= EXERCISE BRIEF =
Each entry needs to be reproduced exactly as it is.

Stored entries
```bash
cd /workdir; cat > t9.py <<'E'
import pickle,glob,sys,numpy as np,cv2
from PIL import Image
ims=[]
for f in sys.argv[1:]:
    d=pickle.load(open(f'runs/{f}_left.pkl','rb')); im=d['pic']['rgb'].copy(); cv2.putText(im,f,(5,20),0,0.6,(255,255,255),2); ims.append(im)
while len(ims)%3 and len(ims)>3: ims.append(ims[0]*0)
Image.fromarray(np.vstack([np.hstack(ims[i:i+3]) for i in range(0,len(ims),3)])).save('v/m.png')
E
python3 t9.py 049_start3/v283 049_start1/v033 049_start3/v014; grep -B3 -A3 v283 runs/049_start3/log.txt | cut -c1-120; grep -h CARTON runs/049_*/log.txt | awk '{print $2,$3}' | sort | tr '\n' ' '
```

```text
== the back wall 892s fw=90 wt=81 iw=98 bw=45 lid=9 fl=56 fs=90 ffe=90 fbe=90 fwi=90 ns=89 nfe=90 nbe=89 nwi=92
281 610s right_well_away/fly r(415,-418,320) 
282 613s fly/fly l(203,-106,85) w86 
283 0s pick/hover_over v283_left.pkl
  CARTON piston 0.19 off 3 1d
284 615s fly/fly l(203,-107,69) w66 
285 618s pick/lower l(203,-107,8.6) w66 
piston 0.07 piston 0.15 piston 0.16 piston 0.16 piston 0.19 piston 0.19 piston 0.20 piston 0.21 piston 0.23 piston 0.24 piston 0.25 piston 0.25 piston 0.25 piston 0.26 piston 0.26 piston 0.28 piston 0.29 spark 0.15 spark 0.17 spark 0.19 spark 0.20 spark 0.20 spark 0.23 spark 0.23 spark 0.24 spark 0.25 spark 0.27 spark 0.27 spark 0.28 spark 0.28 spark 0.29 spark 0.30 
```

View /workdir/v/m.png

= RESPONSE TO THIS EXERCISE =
```bash
cd /workdir; cat > t9.py <<'E'
import pickle,glob,sys,numpy as np,cv2
from PIL import Image
ims=[]
for f in sys.argv[1:]:
    d=pickle.load(open(f'runs/{f}_left.pkl','rb')); im=d['pic']['rgb'].copy(); cv2.putText(im,f,(5,20),0,0.6,(255,255,255),2); ims.append(im)
while len(ims)%3 and len(ims)>3: ims.append(ims[0]*0)
Image.fromarray(np.vstack([np.hstack(ims[i:i+3]) for i in range(0,len(ims),3)])).save('v/m.png')
E
python3 t9.py 049_start3/v283 049_start1/v033 049_start3/v014; grep -B3 -A3 v283 runs/049_start3/log.txt | cut -c1-120; grep -h CARTON runs/049_*/log.txt | awk '{print $2,$3}' | sort | tr '\n' ' '
```

```text
== the back wall 892s fw=90 wt=81 iw=98 bw=45 lid=9 fl=56 fs=90 ffe=90 fbe=90 fwi=90 ns=89 nfe=90 nbe=89 nwi=92
281 610s right_well_away/fly r(415,-418,320) 
282 613s fly/fly l(203,-106,85) w86 
283 0s pick/hover_over v283_left.pkl
  CARTON piston 0.19 off 3 1d
284 615s fly/fly l(203,-107,69) w66 
285 618s pick/lower l(203,-107,8.6) w66 
piston 0.07 piston 0.15 piston 0.16 piston 0.16 piston 0.19 piston 0.19 piston 0.20 piston 0.21 piston 0.23 piston 0.24 piston 0.25 piston 0.25 piston 0.25 piston 0.26 piston 0.26 piston 0.28 piston 0.29 spark 0.15 spark 0.17 spark 0.19 spark 0.20 spark 0.20 spark 0.23 spark 0.23 spark 0.24 spark 0.25 spark 0.27 spark 0.27 spark 0.28 spark 0.28 spark 0.29 spark 0.30 
```

View /workdir/v/m.png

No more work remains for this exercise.